Although the precise reasons are unknown, studies have highlighted racial disparities in cancer susceptibility and disease progression. Breast cancer tends to be diagnosed at a more advanced stage among black women than whites and, subsequently, black women experience elevated breast cancer mortality [61]. American women of African ancestry are more likely to develop breast cancer at a younger age than those with European ancestry and are more likely to have tumors with aggressive characteristics [62]. Another study also showed that more African Americans had severe vitamin D deficiency (<25 nmol/L) than European Americans with the lowest levels among those with the highest African ancestry [63]. The same study also revealed that genetic variants in the vitamin D pathway have been related to higher prevalence of estrogen receptor (ER)-negative breast cancer in African-American women [63]. In the present study, larger proportions (63.2%, mean age 40.77) of breast cancer patients were 40 years of age or below. The inherited genetic variations in the VDR gene may contribute in part to susceptibility to cancer at a younger age. However, evidence of an association was not detected between breast cancer characteristics and vitamin D deficiency or VDR genotype.

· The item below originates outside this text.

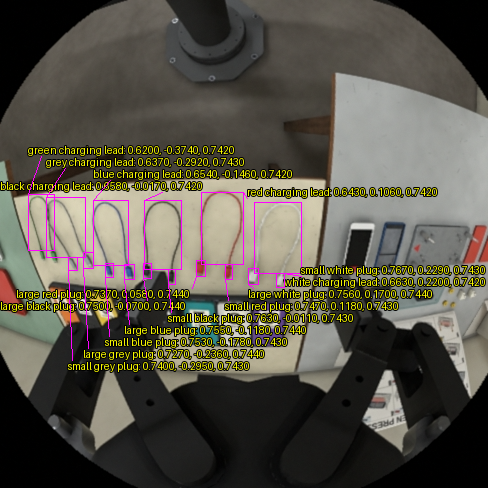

The present study investigated the severity of vitamin D deficiency among breast cancer patients in a resource-limited setting from Africa. Moreover, the study revealed pertinent information regarding the relevance of VDR polymorphism in a population with diverse genetic composition which has not been previously examined. However, important limitations were also identified. The small sample size could have hampered the observation of any association between vitamin D deficiency and clinico-pathology of breast cancer in Ethiopia. In addition, we used an immunoassay technique to measure vitamin D level rather than the gold-standard liquid chromatography coupled to tandem mass spectrometry (LC/MS/MS). Consequently, due to patient-group-specific deviations, a lack of distinction between 25(OH)D2 and 25(OH)D3, and cross-reactivity of other vitamin D metabolites associated with the immunoassay technique, the result of vitamin D concentration could have been overestimated and misleading. Moreover, chemotherapy-induced vitamin D deficiency and the impact of low vitamin D on the clinical progression of breast cancer was not addressed. Routine laboratory testing is not done to detect the receptor status of the tumor in Ethiopia, and, consequently, association of low vitamin D level with receptor status was not possible. Moreover, data on disease progression and survival status were not incorporated to associate them with vitamin D level and VDR polymorphism.

5. Conclusions

In conclusion, we report a high prevalence of vitamin D deficiency in female Ethiopian breast cancer patients. Treatment-naïve patients had low levels of vitamin D compared to patients on tamoxifen. In addition, the FokI GG genotype appears to confer an increased risk of breast cancer in Ethiopian women. Further study is recommended to see the impact of chemotherapy on the vitamin D levels of breast cancer patients undergoing treatment and the impact of vitamin D deficiency on the disease progression and clinical outcome. We recommend supplementation of vitamin D and also urge further study to set the optimum dose of vitamin D for Ethiopian breast cancer patients.